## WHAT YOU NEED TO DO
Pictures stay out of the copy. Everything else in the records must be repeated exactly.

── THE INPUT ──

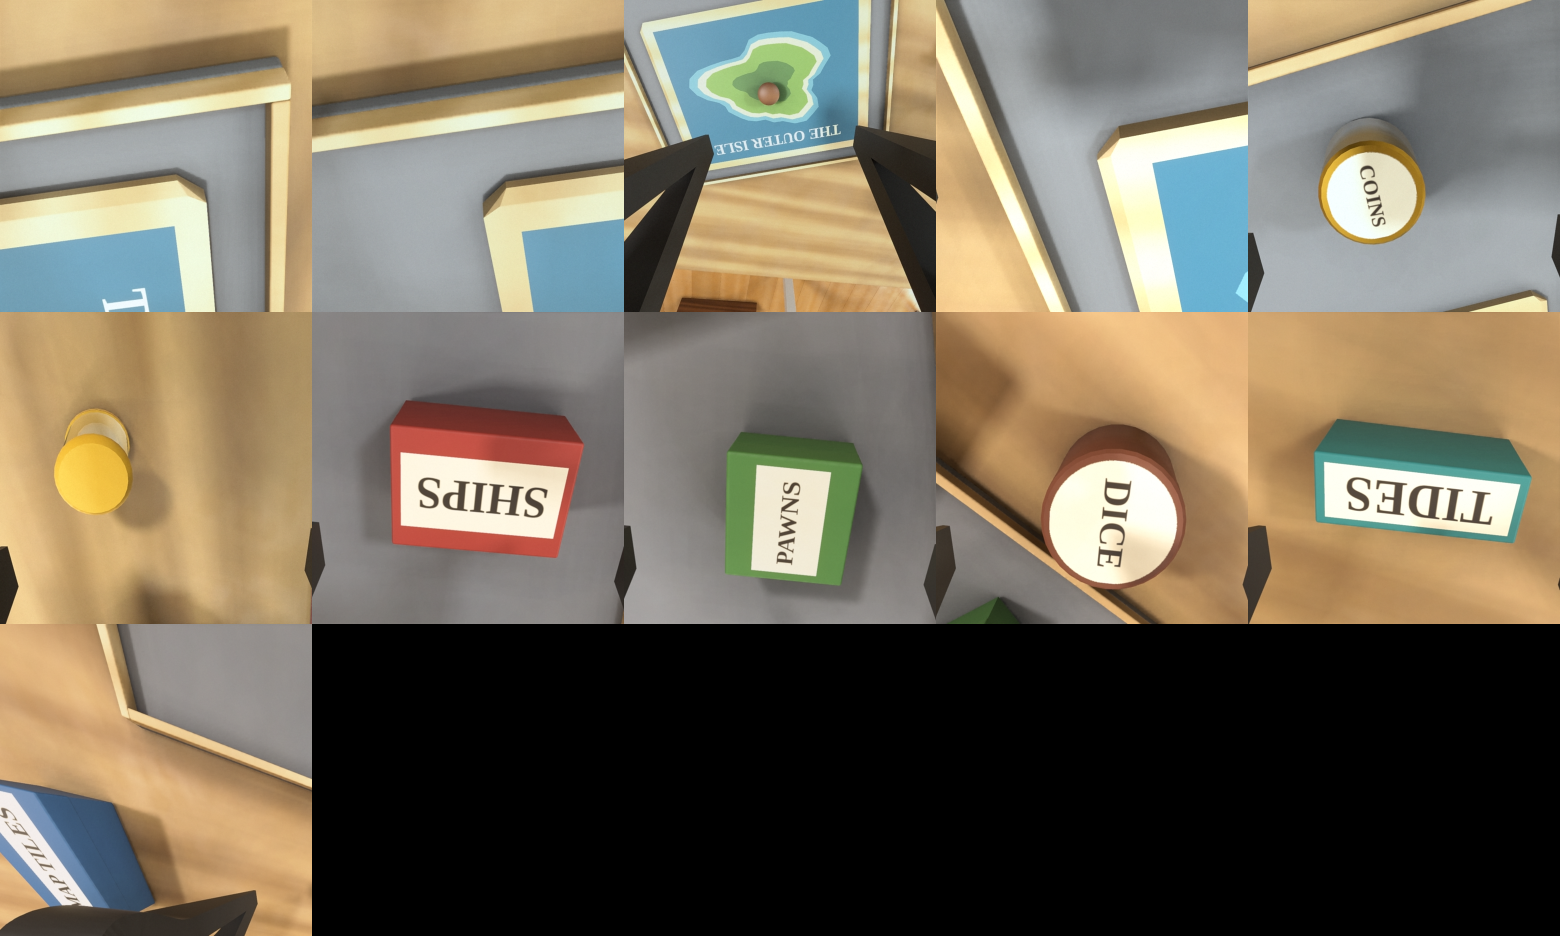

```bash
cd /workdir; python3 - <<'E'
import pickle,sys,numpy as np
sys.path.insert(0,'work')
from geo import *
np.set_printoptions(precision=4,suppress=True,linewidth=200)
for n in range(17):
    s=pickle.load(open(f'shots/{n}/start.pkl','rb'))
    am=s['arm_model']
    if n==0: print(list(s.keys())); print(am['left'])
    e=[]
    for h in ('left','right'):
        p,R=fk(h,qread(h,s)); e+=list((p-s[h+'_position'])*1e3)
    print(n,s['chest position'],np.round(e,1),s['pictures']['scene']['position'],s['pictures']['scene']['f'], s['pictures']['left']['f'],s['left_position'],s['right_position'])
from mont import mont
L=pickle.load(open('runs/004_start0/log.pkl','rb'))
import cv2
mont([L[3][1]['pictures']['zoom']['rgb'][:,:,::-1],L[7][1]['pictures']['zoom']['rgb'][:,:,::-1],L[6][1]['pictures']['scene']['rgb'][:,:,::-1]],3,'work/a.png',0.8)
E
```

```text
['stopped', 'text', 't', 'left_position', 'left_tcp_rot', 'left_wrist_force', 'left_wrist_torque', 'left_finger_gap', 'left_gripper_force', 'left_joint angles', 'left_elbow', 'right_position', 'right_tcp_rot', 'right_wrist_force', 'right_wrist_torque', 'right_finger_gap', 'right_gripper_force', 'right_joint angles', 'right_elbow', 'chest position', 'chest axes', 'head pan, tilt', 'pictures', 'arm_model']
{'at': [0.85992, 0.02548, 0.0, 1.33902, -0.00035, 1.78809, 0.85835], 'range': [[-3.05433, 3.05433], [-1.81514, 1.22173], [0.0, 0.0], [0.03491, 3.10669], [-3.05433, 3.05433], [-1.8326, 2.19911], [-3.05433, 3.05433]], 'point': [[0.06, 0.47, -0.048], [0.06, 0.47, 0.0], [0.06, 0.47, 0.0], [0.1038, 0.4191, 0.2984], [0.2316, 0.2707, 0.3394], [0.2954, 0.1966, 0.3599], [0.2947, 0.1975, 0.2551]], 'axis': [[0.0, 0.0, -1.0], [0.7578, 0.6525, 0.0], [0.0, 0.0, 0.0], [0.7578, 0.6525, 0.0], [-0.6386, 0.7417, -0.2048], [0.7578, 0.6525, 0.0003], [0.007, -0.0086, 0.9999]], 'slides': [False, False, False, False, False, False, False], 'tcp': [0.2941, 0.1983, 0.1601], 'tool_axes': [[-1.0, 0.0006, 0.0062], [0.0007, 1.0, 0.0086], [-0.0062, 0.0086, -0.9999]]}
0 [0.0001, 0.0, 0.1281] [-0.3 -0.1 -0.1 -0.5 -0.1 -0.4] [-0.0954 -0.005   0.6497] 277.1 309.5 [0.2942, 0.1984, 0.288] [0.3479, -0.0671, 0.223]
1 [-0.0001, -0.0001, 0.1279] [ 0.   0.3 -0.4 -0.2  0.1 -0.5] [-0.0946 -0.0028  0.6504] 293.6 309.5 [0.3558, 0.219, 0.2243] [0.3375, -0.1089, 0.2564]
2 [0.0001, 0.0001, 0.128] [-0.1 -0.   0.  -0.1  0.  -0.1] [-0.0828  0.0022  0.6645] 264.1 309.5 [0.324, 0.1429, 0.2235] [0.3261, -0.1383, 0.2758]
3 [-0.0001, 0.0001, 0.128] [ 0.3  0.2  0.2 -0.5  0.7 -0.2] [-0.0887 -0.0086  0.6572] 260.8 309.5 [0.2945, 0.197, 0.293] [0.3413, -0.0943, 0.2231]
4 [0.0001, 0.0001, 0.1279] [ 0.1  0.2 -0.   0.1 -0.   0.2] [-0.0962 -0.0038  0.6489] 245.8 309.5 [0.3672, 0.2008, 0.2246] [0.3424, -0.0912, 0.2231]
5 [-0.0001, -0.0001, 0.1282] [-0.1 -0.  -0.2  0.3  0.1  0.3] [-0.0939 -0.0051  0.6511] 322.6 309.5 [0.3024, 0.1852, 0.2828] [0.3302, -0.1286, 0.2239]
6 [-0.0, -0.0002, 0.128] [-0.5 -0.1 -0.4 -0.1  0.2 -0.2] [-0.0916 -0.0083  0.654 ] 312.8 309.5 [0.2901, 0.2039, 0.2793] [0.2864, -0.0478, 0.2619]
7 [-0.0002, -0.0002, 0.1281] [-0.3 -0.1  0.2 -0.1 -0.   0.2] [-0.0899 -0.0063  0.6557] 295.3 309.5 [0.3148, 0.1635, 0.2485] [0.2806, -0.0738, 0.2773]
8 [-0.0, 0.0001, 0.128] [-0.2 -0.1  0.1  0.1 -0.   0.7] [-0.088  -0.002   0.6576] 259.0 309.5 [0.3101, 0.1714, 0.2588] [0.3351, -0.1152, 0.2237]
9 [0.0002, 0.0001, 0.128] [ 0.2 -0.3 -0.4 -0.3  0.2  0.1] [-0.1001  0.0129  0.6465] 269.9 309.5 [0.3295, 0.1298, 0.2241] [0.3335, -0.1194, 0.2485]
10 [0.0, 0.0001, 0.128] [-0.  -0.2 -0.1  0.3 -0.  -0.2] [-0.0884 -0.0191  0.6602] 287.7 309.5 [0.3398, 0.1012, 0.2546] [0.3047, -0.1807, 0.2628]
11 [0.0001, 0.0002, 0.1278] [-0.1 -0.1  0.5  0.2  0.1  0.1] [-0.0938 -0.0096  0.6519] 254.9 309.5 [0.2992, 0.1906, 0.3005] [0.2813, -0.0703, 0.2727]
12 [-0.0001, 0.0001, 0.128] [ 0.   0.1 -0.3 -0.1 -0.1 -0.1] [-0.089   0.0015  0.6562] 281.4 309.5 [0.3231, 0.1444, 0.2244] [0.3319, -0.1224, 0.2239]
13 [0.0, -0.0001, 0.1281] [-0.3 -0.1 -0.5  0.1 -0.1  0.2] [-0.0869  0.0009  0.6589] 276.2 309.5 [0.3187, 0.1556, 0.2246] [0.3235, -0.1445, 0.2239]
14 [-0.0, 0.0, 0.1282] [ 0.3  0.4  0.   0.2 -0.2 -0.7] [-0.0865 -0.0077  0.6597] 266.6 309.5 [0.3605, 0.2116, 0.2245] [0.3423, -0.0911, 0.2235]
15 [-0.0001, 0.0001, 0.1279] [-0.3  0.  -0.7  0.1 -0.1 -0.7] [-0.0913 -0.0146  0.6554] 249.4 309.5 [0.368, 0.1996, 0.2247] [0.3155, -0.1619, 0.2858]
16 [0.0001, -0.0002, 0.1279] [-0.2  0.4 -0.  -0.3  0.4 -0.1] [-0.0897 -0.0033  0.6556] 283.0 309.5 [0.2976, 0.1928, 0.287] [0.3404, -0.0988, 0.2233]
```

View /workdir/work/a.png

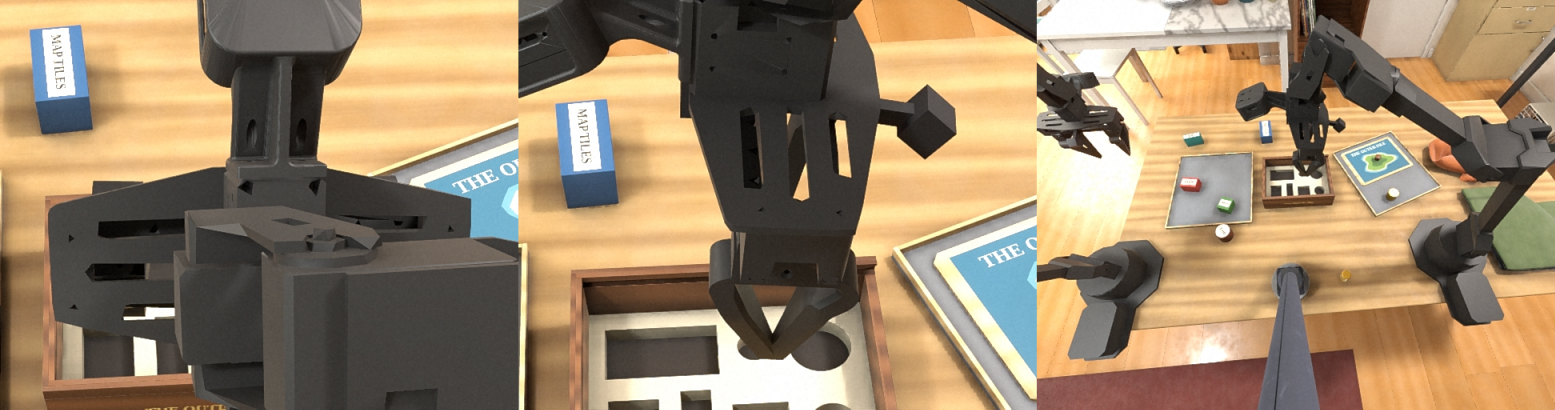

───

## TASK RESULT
```bash
cd /workdir; python3 - <<'E'
import pickle,sys,numpy as np
sys.path.insert(0,'work')
from geo import *
np.set_printoptions(precision=4,suppress=True,linewidth=200)
for n in range(17):
    s=pickle.load(open(f'shots/{n}/start.pkl','rb'))
    am=s['arm_model']
    if n==0: print(list(s.keys())); print(am['left'])
    e=[]
    for h in ('left','right'):
        p,R=fk(h,qread(h,s)); e+=list((p-s[h+'_position'])*1e3)
    print(n,s['chest position'],np.round(e,1),s['pictures']['scene']['position'],s['pictures']['scene']['f'], s['pictures']['left']['f'],s['left_position'],s['right_position'])
from mont import mont
L=pickle.load(open('runs/004_start0/log.pkl','rb'))
import cv2
mont([L[3][1]['pictures']['zoom']['rgb'][:,:,::-1],L[7][1]['pictures']['zoom']['rgb'][:,:,::-1],L[6][1]['pictures']['scene']['rgb'][:,:,::-1]],3,'work/a.png',0.8)
E
```

```text
['stopped', 'text', 't', 'left_position', 'left_tcp_rot', 'left_wrist_force', 'left_wrist_torque', 'left_finger_gap', 'left_gripper_force', 'left_joint angles', 'left_elbow', 'right_position', 'right_tcp_rot', 'right_wrist_force', 'right_wrist_torque', 'right_finger_gap', 'right_gripper_force', 'right_joint angles', 'right_elbow', 'chest position', 'chest axes', 'head pan, tilt', 'pictures', 'arm_model']
{'at': [0.85992, 0.02548, 0.0, 1.33902, -0.00035, 1.78809, 0.85835], 'range': [[-3.05433, 3.05433], [-1.81514, 1.22173], [0.0, 0.0], [0.03491, 3.10669], [-3.05433, 3.05433], [-1.8326, 2.19911], [-3.05433, 3.05433]], 'point': [[0.06, 0.47, -0.048], [0.06, 0.47, 0.0], [0.06, 0.47, 0.0], [0.1038, 0.4191, 0.2984], [0.2316, 0.2707, 0.3394], [0.2954, 0.1966, 0.3599], [0.2947, 0.1975, 0.2551]], 'axis': [[0.0, 0.0, -1.0], [0.7578, 0.6525, 0.0], [0.0, 0.0, 0.0], [0.7578, 0.6525, 0.0], [-0.6386, 0.7417, -0.2048], [0.7578, 0.6525, 0.0003], [0.007, -0.0086, 0.9999]], 'slides': [False, False, False, False, False, False, False], 'tcp': [0.2941, 0.1983, 0.1601], 'tool_axes': [[-1.0, 0.0006, 0.0062], [0.0007, 1.0, 0.0086], [-0.0062, 0.0086, -0.9999]]}
0 [0.0001, 0.0, 0.1281] [-0.3 -0.1 -0.1 -0.5 -0.1 -0.4] [-0.0954 -0.005   0.6497] 277.1 309.5 [0.2942, 0.1984, 0.288] [0.3479, -0.0671, 0.223]
1 [-0.0001, -0.0001, 0.1279] [ 0.   0.3 -0.4 -0.2  0.1 -0.5] [-0.0946 -0.0028  0.6504] 293.6 309.5 [0.3558, 0.219, 0.2243] [0.3375, -0.1089, 0.2564]
2 [0.0001, 0.0001, 0.128] [-0.1 -0.   0.  -0.1  0.  -0.1] [-0.0828  0.0022  0.6645] 264.1 309.5 [0.324, 0.1429, 0.2235] [0.3261, -0.1383, 0.2758]
3 [-0.0001, 0.0001, 0.128] [ 0.3  0.2  0.2 -0.5  0.7 -0.2] [-0.0887 -0.0086  0.6572] 260.8 309.5 [0.2945, 0.197, 0.293] [0.3413, -0.0943, 0.2231]
4 [0.0001, 0.0001, 0.1279] [ 0.1  0.2 -0.   0.1 -0.   0.2] [-0.0962 -0.0038  0.6489] 245.8 309.5 [0.3672, 0.2008, 0.2246] [0.3424, -0.0912, 0.2231]
5 [-0.0001, -0.0001, 0.1282] [-0.1 -0.  -0.2  0.3  0.1  0.3] [-0.0939 -0.0051  0.6511] 322.6 309.5 [0.3024, 0.1852, 0.2828] [0.3302, -0.1286, 0.2239]
6 [-0.0, -0.0002, 0.128] [-0.5 -0.1 -0.4 -0.1  0.2 -0.2] [-0.0916 -0.0083  0.654 ] 312.8 309.5 [0.2901, 0.2039, 0.2793] [0.2864, -0.0478, 0.2619]
7 [-0.0002, -0.0002, 0.1281] [-0.3 -0.1  0.2 -0.1 -0.   0.2] [-0.0899 -0.0063  0.6557] 295.3 309.5 [0.3148, 0.1635, 0.2485] [0.2806, -0.0738, 0.2773]
8 [-0.0, 0.0001, 0.128] [-0.2 -0.1  0.1  0.1 -0.   0.7] [-0.088  -0.002   0.6576] 259.0 309.5 [0.3101, 0.1714, 0.2588] [0.3351, -0.1152, 0.2237]
9 [0.0002, 0.0001, 0.128] [ 0.2 -0.3 -0.4 -0.3  0.2  0.1] [-0.1001  0.0129  0.6465] 269.9 309.5 [0.3295, 0.1298, 0.2241] [0.3335, -0.1194, 0.2485]
10 [0.0, 0.0001, 0.128] [-0.  -0.2 -0.1  0.3 -0.  -0.2] [-0.0884 -0.0191  0.6602] 287.7 309.5 [0.3398, 0.1012, 0.2546] [0.3047, -0.1807, 0.2628]
11 [0.0001, 0.0002, 0.1278] [-0.1 -0.1  0.5  0.2  0.1  0.1] [-0.0938 -0.0096  0.6519] 254.9 309.5 [0.2992, 0.1906, 0.3005] [0.2813, -0.0703, 0.2727]
12 [-0.0001, 0.0001, 0.128] [ 0.   0.1 -0.3 -0.1 -0.1 -0.1] [-0.089   0.0015  0.6562] 281.4 309.5 [0.3231, 0.1444, 0.2244] [0.3319, -0.1224, 0.2239]
13 [0.0, -0.0001, 0.1281] [-0.3 -0.1 -0.5  0.1 -0.1  0.2] [-0.0869  0.0009  0.6589] 276.2 309.5 [0.3187, 0.1556, 0.2246] [0.3235, -0.1445, 0.2239]
14 [-0.0, 0.0, 0.1282] [ 0.3  0.4  0.   0.2 -0.2 -0.7] [-0.0865 -0.0077  0.6597] 266.6 309.5 [0.3605, 0.2116, 0.2245] [0.3423, -0.0911, 0.2235]
15 [-0.0001, 0.0001, 0.1279] [-0.3  0.  -0.7  0.1 -0.1 -0.7] [-0.0913 -0.0146  0.6554] 249.4 309.5 [0.368, 0.1996, 0.2247] [0.3155, -0.1619, 0.2858]
16 [0.0001, -0.0002, 0.1279] [-0.2  0.4 -0.  -0.3  0.4 -0.1] [-0.0897 -0.0033  0.6556] 283.0 309.5 [0.2976, 0.1928, 0.287] [0.3404, -0.0988, 0.2233]
```

View /workdir/work/a.png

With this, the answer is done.